When exactly is it in life when you expect that your becoming an adult? For me I think I'm still in transition. I am ready for the real world but I still trying to get use to being responsible. I got a job for the responsibility and to make money but when I should be accounting for how much money I make I simply slack off. In fact I don't even do it. I should also be saving but I can't even do that. Once I get my check I am ready to spend it and regret it later when I'm broke. There have been many times when I had to resort to the change in my ashtray for gas money.

Growing up is something that I look as bittersweet. It's great that that I am going to have responsibility and have more control of my life, but I also scars me. What if I fail? What if I make those bad decisions? I've never been a very responsible person, I look to other for help and for guidance but I am going to have to start doing it on my own. Responsibility isn't hard but its something I have to get use to. Having a job is great. You have money, you have responsibility but I can't say "Well, I don't feel like working today so I'm not going in". It is a commitment and maybe that's something that I had a problem with simply because a feeling of being trapped.

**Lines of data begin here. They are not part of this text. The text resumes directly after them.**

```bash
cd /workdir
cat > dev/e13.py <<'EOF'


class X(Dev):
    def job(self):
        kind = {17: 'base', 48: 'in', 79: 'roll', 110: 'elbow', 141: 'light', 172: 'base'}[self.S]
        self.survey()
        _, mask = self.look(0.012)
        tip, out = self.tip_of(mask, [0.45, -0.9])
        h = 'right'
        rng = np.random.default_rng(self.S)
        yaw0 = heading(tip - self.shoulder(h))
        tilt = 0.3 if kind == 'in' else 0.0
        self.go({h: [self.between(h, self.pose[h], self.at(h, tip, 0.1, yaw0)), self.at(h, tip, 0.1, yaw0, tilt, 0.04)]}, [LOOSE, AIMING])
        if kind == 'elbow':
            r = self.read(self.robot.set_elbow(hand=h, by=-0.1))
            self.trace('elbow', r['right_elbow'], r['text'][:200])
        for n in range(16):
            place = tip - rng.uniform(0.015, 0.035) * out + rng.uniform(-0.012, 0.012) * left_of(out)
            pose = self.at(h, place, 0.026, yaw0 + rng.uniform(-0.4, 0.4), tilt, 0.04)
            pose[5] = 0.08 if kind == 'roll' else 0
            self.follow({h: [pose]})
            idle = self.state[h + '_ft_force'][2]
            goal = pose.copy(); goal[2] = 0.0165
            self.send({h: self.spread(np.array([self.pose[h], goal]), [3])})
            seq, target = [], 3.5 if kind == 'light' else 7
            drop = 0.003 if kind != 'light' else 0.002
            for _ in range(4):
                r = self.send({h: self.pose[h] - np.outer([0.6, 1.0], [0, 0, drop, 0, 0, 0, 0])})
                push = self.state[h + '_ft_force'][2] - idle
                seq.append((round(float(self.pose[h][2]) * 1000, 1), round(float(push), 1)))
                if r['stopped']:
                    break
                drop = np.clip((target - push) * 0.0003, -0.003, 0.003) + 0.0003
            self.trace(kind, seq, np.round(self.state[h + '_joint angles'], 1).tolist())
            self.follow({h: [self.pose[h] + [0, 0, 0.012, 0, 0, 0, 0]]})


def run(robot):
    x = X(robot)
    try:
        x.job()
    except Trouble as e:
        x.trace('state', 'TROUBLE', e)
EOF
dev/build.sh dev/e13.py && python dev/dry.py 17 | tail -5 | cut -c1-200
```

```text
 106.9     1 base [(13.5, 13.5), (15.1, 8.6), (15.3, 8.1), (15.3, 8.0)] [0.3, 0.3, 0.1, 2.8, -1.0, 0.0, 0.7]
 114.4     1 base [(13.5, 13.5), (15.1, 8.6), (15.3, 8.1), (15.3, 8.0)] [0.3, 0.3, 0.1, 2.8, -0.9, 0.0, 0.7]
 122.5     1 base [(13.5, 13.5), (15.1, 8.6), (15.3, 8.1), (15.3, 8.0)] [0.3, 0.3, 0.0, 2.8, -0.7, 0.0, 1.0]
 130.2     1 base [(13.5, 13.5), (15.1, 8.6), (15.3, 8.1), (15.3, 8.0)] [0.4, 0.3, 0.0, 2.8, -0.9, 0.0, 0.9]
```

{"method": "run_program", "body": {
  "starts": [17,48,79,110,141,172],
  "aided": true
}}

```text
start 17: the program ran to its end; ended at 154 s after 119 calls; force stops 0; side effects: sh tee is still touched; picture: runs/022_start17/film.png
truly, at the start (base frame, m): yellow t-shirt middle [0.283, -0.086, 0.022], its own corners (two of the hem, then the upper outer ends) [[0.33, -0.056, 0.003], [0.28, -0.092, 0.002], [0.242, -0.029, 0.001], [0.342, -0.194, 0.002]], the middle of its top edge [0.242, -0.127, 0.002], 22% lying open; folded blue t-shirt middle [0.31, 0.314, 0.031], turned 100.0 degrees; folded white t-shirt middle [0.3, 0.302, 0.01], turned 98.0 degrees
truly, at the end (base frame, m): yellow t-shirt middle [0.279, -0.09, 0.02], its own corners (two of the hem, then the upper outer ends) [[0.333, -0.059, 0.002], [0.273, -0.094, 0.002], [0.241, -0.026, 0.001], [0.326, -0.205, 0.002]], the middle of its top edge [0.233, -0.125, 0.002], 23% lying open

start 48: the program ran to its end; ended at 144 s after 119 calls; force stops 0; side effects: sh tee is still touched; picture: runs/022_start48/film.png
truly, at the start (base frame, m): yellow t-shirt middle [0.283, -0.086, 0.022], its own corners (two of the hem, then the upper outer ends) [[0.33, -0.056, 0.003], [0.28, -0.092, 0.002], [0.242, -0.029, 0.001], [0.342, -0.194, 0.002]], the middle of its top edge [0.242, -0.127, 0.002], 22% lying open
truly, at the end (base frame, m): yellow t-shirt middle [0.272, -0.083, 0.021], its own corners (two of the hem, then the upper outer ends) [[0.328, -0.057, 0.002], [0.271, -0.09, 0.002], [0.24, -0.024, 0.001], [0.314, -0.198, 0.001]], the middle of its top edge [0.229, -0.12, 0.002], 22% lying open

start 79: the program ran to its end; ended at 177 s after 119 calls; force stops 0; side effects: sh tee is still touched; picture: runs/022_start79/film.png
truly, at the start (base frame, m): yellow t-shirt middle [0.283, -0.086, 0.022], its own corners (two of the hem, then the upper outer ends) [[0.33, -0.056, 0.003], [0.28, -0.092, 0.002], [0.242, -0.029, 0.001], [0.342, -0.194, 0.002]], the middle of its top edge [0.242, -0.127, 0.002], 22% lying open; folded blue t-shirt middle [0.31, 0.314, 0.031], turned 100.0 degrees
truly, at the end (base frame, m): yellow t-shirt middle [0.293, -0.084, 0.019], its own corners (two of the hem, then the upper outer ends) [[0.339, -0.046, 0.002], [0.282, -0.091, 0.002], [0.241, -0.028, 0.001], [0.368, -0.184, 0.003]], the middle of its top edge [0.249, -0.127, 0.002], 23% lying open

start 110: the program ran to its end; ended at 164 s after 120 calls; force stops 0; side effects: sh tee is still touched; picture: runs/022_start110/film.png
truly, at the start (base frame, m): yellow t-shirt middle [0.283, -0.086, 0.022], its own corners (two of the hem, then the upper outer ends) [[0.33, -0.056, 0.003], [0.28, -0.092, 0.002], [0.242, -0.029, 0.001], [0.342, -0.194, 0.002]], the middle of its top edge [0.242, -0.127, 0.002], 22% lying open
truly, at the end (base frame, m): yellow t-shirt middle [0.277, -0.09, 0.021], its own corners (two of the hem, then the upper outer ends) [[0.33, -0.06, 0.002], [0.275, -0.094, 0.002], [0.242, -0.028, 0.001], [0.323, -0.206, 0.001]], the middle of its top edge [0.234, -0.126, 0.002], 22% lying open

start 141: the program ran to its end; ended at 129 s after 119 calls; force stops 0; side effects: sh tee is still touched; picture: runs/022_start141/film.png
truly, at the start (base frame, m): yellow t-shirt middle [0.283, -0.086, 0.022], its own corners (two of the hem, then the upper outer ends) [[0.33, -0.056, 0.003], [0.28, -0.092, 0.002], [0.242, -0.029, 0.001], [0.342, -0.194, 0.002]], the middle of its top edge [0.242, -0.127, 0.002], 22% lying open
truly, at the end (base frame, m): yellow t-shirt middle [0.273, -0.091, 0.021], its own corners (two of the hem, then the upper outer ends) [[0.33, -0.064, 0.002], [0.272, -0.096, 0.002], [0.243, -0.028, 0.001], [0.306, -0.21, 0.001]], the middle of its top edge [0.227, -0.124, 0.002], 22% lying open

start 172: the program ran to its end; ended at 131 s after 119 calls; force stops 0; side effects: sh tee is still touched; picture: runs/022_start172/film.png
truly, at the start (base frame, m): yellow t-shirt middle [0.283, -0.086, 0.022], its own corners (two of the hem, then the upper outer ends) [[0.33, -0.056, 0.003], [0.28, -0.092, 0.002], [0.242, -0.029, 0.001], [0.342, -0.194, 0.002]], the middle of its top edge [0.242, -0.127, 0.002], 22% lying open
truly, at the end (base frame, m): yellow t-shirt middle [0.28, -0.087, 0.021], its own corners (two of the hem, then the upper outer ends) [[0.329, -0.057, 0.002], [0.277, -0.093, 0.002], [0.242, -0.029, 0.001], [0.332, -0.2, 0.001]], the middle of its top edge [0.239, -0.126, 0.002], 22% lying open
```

Another big problem that I had was that I never was really open with people. I never shared my problem with the people that cared about me. I simply felt "well; it's my problem. I should deal with it." Why burden anyone else with my problems? But what I didn't see was that I was hurting the people around me. When you know something is wrong with someone and they won't tell you, you will feel rejected. You feel like "this person obviously doesn't feel comfortable with me, and that's why they won't tell me what's wrong". You might even feel a sense of responsibility for what's wrong with that person because you don't know if it's because of you or not. The main feeling though is hopelessness knowing that because this person doesn't open up to you, so you can't help them because you don't know what's going on.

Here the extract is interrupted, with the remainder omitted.